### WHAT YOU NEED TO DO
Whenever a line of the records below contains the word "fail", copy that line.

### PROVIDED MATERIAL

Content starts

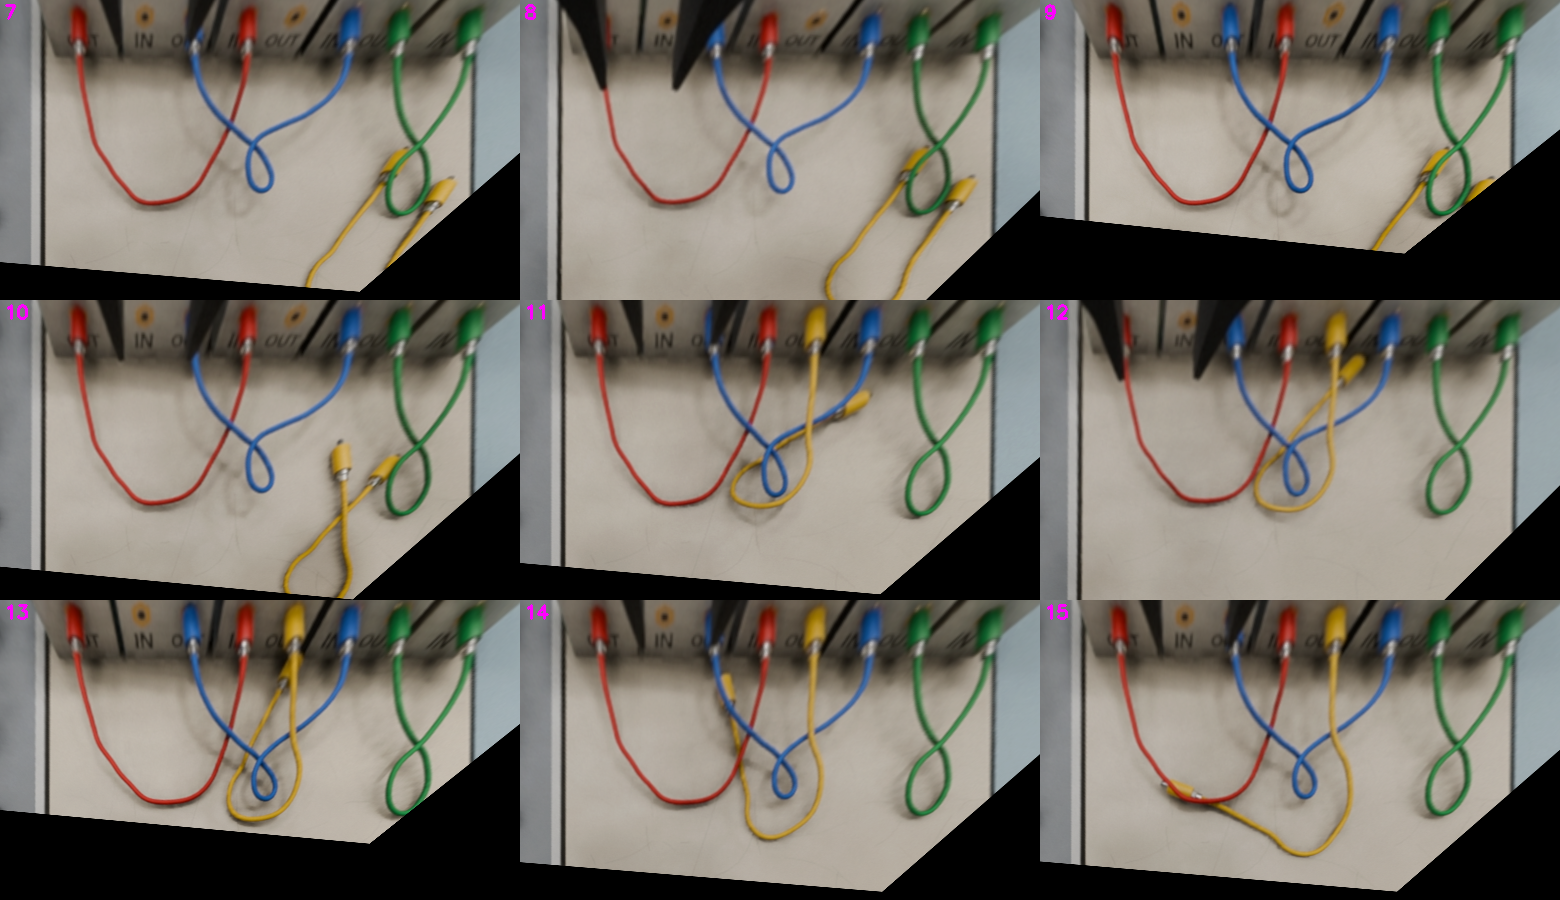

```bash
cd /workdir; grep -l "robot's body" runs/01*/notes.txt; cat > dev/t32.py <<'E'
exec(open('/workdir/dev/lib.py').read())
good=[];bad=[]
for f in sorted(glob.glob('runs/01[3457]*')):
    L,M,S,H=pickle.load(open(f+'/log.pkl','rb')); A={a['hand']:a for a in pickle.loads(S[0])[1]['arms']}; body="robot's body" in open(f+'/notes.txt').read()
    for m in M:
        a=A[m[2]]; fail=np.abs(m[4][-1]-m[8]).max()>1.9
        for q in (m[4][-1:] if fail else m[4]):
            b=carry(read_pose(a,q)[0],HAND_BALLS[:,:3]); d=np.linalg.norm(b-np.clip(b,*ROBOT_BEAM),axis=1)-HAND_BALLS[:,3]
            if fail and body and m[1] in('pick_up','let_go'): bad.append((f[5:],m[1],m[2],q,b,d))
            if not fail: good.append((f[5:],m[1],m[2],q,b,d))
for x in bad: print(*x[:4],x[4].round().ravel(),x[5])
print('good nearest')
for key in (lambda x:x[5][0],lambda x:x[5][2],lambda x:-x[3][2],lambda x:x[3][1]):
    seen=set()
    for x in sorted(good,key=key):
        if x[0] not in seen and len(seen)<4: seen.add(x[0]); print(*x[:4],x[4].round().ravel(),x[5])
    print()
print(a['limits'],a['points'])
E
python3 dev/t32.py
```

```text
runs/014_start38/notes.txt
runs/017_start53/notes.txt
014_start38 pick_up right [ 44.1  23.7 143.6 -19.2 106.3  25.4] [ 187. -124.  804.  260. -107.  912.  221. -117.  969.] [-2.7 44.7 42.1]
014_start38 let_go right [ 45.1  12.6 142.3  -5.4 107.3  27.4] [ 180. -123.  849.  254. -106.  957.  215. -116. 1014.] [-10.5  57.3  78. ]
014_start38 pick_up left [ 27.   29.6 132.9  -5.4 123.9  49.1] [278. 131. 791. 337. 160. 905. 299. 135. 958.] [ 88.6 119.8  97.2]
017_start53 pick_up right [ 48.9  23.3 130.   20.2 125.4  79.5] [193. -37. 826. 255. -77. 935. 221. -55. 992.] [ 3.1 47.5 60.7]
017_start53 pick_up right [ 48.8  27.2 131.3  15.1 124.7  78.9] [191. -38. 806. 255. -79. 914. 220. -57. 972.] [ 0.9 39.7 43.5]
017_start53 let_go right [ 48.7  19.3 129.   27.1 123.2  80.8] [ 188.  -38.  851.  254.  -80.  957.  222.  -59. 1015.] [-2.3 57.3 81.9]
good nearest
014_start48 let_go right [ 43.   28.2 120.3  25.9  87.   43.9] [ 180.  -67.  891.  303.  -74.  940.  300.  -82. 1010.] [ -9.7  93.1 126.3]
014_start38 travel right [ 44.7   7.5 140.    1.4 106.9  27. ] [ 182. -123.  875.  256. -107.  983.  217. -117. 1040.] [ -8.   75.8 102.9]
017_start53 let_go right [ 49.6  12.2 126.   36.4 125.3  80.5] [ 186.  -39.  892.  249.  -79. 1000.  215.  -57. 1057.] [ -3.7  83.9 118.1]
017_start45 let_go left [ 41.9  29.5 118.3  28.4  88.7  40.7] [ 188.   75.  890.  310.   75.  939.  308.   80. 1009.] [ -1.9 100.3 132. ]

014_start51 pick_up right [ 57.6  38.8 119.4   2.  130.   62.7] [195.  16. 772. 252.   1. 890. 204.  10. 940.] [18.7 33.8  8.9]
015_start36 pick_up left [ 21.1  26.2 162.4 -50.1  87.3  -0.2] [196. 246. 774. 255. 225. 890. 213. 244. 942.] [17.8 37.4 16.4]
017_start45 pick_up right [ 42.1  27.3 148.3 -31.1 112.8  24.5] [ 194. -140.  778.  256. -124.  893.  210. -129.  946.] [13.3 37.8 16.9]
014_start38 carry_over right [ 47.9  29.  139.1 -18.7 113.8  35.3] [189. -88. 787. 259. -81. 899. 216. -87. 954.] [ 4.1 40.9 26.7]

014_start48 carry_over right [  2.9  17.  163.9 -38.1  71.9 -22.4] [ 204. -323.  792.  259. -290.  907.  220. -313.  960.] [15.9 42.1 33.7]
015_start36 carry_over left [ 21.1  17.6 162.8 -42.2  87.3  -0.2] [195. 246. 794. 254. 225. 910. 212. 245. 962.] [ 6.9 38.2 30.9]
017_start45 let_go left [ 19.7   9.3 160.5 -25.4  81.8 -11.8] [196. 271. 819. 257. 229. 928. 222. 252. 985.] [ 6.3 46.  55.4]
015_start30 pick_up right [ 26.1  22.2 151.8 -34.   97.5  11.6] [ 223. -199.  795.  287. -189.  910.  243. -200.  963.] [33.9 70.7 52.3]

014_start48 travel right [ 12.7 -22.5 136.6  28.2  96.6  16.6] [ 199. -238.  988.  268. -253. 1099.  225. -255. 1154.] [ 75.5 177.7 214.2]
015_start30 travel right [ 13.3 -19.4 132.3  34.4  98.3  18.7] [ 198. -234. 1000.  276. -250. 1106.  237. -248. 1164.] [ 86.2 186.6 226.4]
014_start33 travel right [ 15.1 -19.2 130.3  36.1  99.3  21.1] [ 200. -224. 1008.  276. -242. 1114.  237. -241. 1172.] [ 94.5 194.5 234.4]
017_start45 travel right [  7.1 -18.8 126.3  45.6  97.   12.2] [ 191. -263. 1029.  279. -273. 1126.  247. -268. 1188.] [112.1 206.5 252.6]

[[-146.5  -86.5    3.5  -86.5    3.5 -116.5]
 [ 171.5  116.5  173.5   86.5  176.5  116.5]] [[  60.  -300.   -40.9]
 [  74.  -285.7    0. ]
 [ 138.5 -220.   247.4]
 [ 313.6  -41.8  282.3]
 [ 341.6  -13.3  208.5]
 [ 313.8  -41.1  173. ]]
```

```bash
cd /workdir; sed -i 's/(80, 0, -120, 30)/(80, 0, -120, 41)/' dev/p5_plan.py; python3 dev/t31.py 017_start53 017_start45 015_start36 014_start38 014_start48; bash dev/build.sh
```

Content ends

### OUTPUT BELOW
        a=A[m[2]]; fail=np.abs(m[4][-1]-m[8]).max()>1.9
        for q in (m[4][-1:] if fail else m[4]):
            if fail and body and m[1] in('pick_up','let_go'): bad.append((f[5:],m[1],m[2],q,b,d))
            if not fail: good.append((f[5:],m[1],m[2],q,b,d))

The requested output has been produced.